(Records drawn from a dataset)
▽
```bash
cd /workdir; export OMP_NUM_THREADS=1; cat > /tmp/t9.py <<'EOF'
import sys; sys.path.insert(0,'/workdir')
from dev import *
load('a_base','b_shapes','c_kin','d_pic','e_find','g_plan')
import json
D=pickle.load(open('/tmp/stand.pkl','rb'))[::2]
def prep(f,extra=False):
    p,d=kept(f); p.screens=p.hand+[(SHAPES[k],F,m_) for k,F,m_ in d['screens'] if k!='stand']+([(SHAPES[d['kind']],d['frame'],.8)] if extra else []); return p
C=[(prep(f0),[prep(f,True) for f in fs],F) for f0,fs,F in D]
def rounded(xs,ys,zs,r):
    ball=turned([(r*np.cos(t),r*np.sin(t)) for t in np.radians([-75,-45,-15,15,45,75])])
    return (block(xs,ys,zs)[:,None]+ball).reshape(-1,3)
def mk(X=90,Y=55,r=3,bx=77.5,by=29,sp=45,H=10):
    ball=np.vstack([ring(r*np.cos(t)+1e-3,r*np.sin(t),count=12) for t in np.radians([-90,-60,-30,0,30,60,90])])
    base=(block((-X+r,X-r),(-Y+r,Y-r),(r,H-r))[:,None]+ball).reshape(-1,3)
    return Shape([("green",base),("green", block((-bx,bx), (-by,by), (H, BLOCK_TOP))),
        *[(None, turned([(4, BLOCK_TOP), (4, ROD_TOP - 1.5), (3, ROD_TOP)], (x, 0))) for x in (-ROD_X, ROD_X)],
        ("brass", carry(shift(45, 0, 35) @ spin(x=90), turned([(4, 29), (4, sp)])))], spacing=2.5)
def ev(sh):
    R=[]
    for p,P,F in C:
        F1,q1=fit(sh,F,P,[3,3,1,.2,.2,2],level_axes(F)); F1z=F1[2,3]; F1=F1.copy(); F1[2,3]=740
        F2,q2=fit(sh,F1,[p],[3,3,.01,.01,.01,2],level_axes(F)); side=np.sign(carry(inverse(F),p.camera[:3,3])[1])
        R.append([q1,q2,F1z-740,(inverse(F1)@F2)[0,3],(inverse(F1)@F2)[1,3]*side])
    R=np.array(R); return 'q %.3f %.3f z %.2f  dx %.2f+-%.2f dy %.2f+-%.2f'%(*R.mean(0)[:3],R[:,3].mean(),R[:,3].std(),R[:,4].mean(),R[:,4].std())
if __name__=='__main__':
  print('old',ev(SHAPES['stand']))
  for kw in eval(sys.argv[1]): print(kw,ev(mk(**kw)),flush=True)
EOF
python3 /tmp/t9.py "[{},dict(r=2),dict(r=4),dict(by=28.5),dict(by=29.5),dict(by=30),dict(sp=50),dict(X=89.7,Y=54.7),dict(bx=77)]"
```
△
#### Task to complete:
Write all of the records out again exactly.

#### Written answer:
```bash
cd /workdir; export OMP_NUM_THREADS=1; cat > /tmp/t9.py <<'EOF'
import sys; sys.path.insert(0,'/workdir')
from dev import *
load('a_base','b_shapes','c_kin','d_pic','e_find','g_plan')
import json
D=pickle.load(open('/tmp/stand.pkl','rb'))[::2]
def prep(f,extra=False):
    p,d=kept(f); p.screens=p.hand+[(SHAPES[k],F,m_) for k,F,m_ in d['screens'] if k!='stand']+([(SHAPES[d['kind']],d['frame'],.8)] if extra else []); return p
C=[(prep(f0),[prep(f,True) for f in fs],F) for f0,fs,F in D]
def rounded(xs,ys,zs,r):
    ball=turned([(r*np.cos(t),r*np.sin(t)) for t in np.radians([-75,-45,-15,15,45,75])])
    return (block(xs,ys,zs)[:,None]+ball).reshape(-1,3)
def mk(X=90,Y=55,r=3,bx=77.5,by=29,sp=45,H=10):
    ball=np.vstack([ring(r*np.cos(t)+1e-3,r*np.sin(t),count=12) for t in np.radians([-90,-60,-30,0,30,60,90])])
    base=(block((-X+r,X-r),(-Y+r,Y-r),(r,H-r))[:,None]+ball).reshape(-1,3)
    return Shape([("green",base),("green", block((-bx,bx), (-by,by), (H, BLOCK_TOP))),
        *[(None, turned([(4, BLOCK_TOP), (4, ROD_TOP - 1.5), (3, ROD_TOP)], (x, 0))) for x in (-ROD_X, ROD_X)],
        ("brass", carry(shift(45, 0, 35) @ spin(x=90), turned([(4, 29), (4, sp)])))], spacing=2.5)
def ev(sh):
    R=[]
    for p,P,F in C:
        F1,q1=fit(sh,F,P,[3,3,1,.2,.2,2],level_axes(F)); F1z=F1[2,3]; F1=F1.copy(); F1[2,3]=740
        F2,q2=fit(sh,F1,[p],[3,3,.01,.01,.01,2],level_axes(F)); side=np.sign(carry(inverse(F),p.camera[:3,3])[1])
        R.append([q1,q2,F1z-740,(inverse(F1)@F2)[0,3],(inverse(F1)@F2)[1,3]*side])
    R=np.array(R); return 'q %.3f %.3f z %.2f  dx %.2f+-%.2f dy %.2f+-%.2f'%(*R.mean(0)[:3],R[:,3].mean(),R[:,3].std(),R[:,4].mean(),R[:,4].std())
if __name__=='__main__':
  print('old',ev(SHAPES['stand']))
  for kw in eval(sys.argv[1]): print(kw,ev(mk(**kw)),flush=True)
EOF
python3 /tmp/t9.py "[{},dict(r=2),dict(r=4),dict(by=28.5),dict(by=29.5),dict(by=30),dict(sp=50),dict(X=89.7,Y=54.7),dict(bx=77)]"
```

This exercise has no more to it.